By Luis Alonso Lugo, Associated Press
WASHINGTON (AP) — When December 10 came, Rosa Gutiérrez López did not go back to El Salvador as U.S. Immigration and Customs Enforcement had ordered. Instead, she got herself a room just nine miles away from the White House.
The Salvadoran woman became the first unauthorized immigrant to get refuge inside a religious institution of the Washington area —according to advocates— hoping to be able to stay permanently in the country with her three U.S.-born children.
“I feel good because immigration cannot enter here,” Gutiérrez López told The Associated Press during an interview inside the chapel of the Cedar Lane Unitarian Universalist Church, a seven-acre campus in a Washington suburb. “It is a sanctuary place they respect.”
While she is legally a fugitive who could be arrested at any time, ICE considers churches and some other places to be “sensitive locations” and generally does not pursue people inside.
Gutiérrez López, 40, traveled by ground for 72 days in 2005 from her home in La Paz until she made it to the Texas border, where she was detained, released and ordered to appear in court. She didn’t show up for the hearing, so the following year, she received an order of deportation in absentia.
Gutiérrez López moved soon after to Fredericksburg, Virginia, and had three children before finding out in 2014 that the authorities were after her. ICE agents had stopped her then-partner and asked where she was. She got a lawyer and went to ICE to find out more.
She kept working in a restaurant while checking in periodically with ICE, but things changed dramatically in May 2017, four months after Donald Trump moved to the White House.
ICE placed an electronic bracelet in her ankle —a device that keeps a little blister on her skin and that she tries to hide beneath her clothing— and ordered her to leave the country by December 10.
But Gutiérrez López refuses to leave behind her three kids, especially the youngest, a 6-year-old with Down syndrome who receives weekly therapy.
She also ruled out taking the kids with her because she said gangs have killed three members of her family in El Salvador over the last two years and she fears for her life.
“I don’t deserve to get deported. I deserve to stay here in this country with my children because they are American citizens,” she said.
She said the hardest part of her situation at the church is living apart from her children.
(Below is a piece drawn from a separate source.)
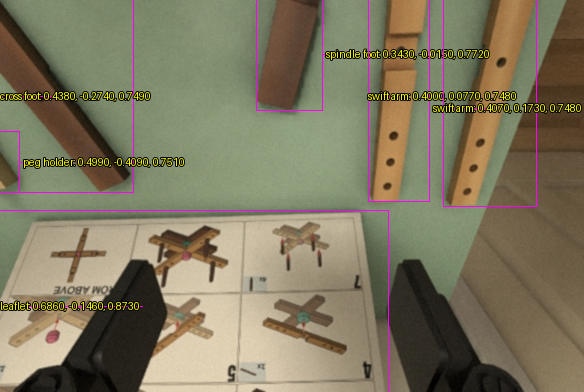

Though they visit her weekly, “it’s not enough,” she said.
Gutiérrez López got in touch with Omar Pérez, lead organizer with DMV Sanctuary Congregation Network, a group of congregations in the Washington area that provide support to immigrants who fear being detained, deported or profiled.
“Wearing the bracelet, ICE knows her location at all times,” Pérez said. “There was a risk that if she did not show up at the airport at 8am for an 11am flight on December 10, they could arrest her and deport her.”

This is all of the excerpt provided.